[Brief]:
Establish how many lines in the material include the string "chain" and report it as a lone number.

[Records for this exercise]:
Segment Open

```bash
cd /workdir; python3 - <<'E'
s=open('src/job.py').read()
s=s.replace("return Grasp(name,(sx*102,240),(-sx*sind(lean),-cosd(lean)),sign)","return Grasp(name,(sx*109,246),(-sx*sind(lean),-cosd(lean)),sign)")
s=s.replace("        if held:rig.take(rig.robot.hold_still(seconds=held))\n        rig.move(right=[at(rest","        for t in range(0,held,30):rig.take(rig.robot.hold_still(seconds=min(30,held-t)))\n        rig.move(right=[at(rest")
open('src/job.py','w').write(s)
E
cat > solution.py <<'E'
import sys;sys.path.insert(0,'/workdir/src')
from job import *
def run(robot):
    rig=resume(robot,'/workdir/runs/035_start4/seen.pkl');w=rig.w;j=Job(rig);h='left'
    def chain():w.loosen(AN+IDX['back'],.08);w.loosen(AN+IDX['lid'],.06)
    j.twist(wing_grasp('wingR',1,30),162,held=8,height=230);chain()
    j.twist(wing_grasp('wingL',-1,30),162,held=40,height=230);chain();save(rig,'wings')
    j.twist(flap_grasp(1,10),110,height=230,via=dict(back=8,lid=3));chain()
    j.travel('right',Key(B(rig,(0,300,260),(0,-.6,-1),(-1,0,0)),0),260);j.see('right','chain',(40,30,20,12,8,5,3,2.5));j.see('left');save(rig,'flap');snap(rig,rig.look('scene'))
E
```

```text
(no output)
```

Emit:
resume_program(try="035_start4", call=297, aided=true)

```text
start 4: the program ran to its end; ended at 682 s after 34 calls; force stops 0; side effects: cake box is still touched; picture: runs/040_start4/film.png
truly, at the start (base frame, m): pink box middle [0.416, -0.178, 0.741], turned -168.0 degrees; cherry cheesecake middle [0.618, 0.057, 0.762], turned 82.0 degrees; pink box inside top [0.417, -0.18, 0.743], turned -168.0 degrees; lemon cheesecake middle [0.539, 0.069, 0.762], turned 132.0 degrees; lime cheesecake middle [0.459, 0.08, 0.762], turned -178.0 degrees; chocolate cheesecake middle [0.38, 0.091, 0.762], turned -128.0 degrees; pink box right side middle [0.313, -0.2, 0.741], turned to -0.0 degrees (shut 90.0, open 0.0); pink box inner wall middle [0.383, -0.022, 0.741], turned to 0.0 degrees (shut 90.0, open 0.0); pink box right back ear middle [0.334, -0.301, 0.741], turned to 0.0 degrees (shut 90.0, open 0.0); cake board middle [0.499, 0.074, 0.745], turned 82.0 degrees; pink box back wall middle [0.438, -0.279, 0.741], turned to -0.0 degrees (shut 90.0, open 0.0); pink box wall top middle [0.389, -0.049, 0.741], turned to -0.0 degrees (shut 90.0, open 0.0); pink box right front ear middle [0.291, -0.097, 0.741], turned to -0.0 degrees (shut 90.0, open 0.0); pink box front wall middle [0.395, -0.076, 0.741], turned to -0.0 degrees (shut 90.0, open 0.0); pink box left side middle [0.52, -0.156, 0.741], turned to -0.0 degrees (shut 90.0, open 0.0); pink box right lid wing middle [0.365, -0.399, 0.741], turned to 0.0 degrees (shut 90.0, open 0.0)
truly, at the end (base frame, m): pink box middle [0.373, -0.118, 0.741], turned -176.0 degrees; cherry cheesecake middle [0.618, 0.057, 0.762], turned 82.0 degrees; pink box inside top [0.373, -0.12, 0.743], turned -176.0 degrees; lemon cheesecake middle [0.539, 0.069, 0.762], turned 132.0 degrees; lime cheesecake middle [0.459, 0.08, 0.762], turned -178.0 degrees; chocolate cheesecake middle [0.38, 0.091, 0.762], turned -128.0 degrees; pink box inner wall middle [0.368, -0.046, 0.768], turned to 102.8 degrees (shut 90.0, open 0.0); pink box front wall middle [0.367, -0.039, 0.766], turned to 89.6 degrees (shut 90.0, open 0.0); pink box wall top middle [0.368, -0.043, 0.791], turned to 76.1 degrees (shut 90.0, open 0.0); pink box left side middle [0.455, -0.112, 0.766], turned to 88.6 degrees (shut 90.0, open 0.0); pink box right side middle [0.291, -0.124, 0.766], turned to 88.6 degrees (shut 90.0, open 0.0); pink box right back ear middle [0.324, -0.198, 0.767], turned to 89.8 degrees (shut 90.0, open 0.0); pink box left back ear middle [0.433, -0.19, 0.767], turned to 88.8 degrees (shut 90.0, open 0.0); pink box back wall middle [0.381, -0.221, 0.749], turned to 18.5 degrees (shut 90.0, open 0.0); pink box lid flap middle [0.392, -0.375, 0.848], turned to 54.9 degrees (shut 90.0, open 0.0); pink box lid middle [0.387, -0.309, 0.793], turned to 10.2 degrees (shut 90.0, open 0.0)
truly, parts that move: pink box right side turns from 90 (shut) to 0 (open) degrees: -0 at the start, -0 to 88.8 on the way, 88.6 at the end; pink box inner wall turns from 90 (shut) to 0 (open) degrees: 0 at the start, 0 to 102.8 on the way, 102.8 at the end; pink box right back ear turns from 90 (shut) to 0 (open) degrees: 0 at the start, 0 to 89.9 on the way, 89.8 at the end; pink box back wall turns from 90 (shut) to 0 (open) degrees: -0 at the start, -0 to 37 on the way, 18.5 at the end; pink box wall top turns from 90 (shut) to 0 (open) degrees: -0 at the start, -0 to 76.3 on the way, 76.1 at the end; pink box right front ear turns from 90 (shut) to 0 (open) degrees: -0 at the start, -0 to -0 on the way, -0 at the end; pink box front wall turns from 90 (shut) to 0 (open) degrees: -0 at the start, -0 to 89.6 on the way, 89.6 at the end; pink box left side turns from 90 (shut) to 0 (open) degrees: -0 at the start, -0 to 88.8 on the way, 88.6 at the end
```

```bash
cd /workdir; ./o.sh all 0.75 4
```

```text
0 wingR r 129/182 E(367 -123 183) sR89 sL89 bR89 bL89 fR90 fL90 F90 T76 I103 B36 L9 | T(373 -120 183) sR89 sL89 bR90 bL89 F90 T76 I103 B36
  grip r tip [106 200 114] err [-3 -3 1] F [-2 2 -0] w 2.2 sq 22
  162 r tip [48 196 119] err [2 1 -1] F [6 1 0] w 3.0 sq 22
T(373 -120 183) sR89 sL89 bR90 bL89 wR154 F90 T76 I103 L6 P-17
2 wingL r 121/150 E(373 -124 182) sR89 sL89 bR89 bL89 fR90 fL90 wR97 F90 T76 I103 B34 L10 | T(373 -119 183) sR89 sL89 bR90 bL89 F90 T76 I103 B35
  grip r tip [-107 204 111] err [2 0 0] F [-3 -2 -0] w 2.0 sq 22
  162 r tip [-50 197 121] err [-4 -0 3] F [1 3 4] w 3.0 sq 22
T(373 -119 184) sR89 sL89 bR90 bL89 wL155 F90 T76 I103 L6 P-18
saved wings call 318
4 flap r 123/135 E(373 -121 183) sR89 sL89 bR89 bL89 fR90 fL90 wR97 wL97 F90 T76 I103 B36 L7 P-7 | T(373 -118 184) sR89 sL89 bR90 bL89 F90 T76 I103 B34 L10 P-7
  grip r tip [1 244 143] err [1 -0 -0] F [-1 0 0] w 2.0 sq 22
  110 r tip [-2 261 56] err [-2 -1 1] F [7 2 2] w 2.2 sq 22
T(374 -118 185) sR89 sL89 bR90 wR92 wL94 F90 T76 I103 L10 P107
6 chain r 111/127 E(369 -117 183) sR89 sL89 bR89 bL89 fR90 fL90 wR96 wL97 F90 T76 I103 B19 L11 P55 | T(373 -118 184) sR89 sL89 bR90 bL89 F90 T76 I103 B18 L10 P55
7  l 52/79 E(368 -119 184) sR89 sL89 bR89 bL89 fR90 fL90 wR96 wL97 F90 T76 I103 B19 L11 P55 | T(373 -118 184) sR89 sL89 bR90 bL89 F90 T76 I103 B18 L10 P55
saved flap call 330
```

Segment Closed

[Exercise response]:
6